MEDAN, KOMPAS.com - Pengerjaan pipa atau joint pipe Pembangkit Listrik Tenaga Gas Uap (PLTGU) Sicanang yakni Heat Recovery Steam Generator (HRSG) 2.2, dituding asal dikerjakan sehingga tidak sesuai Welding Procedure Specification (WPS).
Mengacu pada ASME Section IX, WPS adalah prosedur pengelasan yang terkualifikasi untuk pengelasan produksi (production weld), juga menjadi petunjuk bagi juru las (welder).
Ketua Gerakan Karya Rakyat Indonesia (GAKARI) Sumatera Utara Apri Budi menindaklanjuti laporan masyarakat tersebut dengan mengecek langsung ke lapangan.
Apri Budi menemukan banyak kekurangan di sana-sini. Selain tidak sesuai WPS, juga tidak mengikuti standar migas yang memerlukan teknologi tinggi dan pekerja yang berkompeten.
Menurutnya, salah satu yang paling penting dalam kegiatan migas adalah pengelasan, sebab berisiko mulai dari kecelakaan kerja, kebocoran, ledakan, kebakaran, dan kegagalan-kegagalan operasi yang berakibat terhentinya proses operasi.

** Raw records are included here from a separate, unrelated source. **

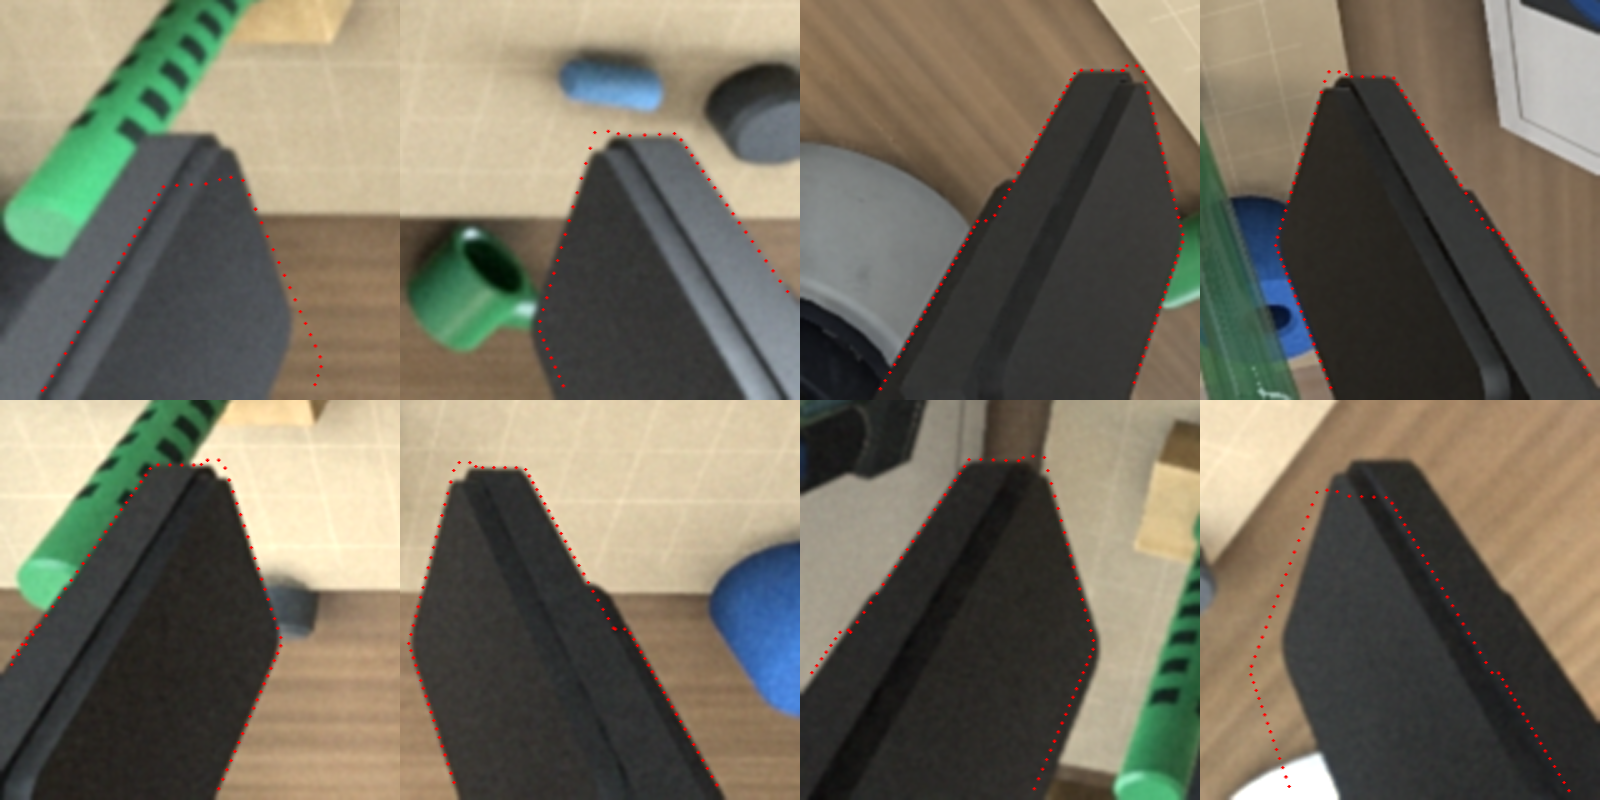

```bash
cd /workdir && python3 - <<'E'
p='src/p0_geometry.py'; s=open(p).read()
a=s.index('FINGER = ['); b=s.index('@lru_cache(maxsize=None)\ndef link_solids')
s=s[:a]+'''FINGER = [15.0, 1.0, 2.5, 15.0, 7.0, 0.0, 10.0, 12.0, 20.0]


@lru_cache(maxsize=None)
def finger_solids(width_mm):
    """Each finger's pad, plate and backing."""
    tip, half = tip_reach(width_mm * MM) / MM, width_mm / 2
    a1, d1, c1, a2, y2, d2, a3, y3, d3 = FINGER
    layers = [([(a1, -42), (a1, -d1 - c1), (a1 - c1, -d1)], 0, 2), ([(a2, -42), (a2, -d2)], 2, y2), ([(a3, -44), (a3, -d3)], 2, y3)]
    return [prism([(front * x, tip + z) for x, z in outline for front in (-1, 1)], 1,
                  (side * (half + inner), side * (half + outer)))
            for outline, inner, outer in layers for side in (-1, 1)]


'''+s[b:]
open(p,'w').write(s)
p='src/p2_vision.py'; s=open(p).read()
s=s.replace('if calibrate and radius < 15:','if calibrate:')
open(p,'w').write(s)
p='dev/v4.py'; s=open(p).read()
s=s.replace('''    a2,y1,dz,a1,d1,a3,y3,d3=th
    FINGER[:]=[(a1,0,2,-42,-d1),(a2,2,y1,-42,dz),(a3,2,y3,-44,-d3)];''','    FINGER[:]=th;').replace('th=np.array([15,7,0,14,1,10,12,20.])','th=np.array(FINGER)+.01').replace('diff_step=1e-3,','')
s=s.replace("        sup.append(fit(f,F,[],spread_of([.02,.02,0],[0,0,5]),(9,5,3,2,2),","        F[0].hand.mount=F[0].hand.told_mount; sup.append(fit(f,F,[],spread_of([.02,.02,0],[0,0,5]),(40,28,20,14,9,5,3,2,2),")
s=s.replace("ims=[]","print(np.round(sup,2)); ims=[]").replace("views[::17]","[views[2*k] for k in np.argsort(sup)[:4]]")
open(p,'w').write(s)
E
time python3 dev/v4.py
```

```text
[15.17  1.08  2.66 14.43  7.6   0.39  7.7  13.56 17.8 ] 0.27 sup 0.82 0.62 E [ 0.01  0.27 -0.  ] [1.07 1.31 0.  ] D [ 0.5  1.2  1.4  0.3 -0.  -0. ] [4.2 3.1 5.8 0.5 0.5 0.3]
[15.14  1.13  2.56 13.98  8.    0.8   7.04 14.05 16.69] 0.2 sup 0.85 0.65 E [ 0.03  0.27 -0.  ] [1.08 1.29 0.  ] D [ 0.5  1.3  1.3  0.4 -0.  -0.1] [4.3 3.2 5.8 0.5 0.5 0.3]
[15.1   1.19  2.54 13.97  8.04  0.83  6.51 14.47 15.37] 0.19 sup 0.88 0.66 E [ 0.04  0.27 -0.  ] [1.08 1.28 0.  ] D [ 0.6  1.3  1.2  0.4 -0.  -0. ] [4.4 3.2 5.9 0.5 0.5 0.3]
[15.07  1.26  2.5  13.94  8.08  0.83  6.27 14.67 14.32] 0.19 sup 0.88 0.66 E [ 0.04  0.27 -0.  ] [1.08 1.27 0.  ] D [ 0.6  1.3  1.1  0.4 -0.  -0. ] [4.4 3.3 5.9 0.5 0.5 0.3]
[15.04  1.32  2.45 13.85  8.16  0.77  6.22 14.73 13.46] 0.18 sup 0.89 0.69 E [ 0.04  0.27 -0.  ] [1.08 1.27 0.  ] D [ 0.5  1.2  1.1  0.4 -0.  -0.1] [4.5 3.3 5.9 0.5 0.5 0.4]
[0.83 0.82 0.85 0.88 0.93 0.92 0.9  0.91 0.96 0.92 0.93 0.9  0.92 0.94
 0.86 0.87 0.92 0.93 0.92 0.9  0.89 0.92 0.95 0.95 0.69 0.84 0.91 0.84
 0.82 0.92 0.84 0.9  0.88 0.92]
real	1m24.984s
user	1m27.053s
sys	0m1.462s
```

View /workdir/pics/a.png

Baca juga: 5.656 Rumah di Medan Tersambung Jargas
"Pemadaman bergilir masih sering terjadi akibat kebocoran pipa HRSG. Joint pipe dikerjakan oleh perusahaan yang tidak punya pengalaman. Kalau diteruskan akan merusak material dan sistem kehandalan pembangkit. Lebih mudah bocor sebelum masa perawatannya,” kata Apri Budi kepada Kompas.com di Medan, Senin (4/11/2019).
Padahal, PLN Pembangkit Sektor Belawan menjadi jantung dari sistem kelistrikan di Sumatera Utara, dan sebagian Aceh. Hampir 96 persen energi listrik dihasilkan dari sini.
PLTGU Sicanang merupakan penggabungan antara Pusat Listrik Tenaga Gas (PLTG) dan Pusat Listrik Tenaga Uap (PLTU). Pembangkit siklus ganda ini menghasilkan listrik yang dikenal dengan istilah combined cycle power plant.
"Joint pipe-nya jelas sekali terlihat tidak rapi dan melanggar prosedur. Kalau yang mengerjaan perusahaan yang sudah berkompeten di bidangnya, maka tidak asal-asalan begitu. Ini merugikan negara dan masyarakat,” sambung Apri Budi.
Dirinya juga menduga para pekerja tidak memiliki sertifikat keahlian dan pengalaman di bidang boiler.
Harusnya, pengerjaan dilakukan oleh orang yang memiliki keahlian khusus supaya dampak keberadaan pembangkit dirasakan masyarakat.
Apri Budi juga merasa heran, kenapa proyek tidak diberikan kepada anak perusahaan PLN yaitu PJB Services yang sudah ahli dan biasa mengerjakannya.
“Kenapa harus swasta yang dikasih? Kenapa proses lelangnya tertutup?” tanya dia sambil menggeleng.
Karena itu, dirinya berharap proyek dikaji ulang, diputuskan kontraknya, kemudian segera dihentikan pengerjaannya untuk mengurangi membengkaknya kerugian negara.
“Kami khawatir, hal ini yang menjadi salah satu penyebab seringnya pemadaman listrik dengan alasan perawatan instalasi atau pembangkit. Jangan sampai ada indikasi disengaja, ya…” tegasnya.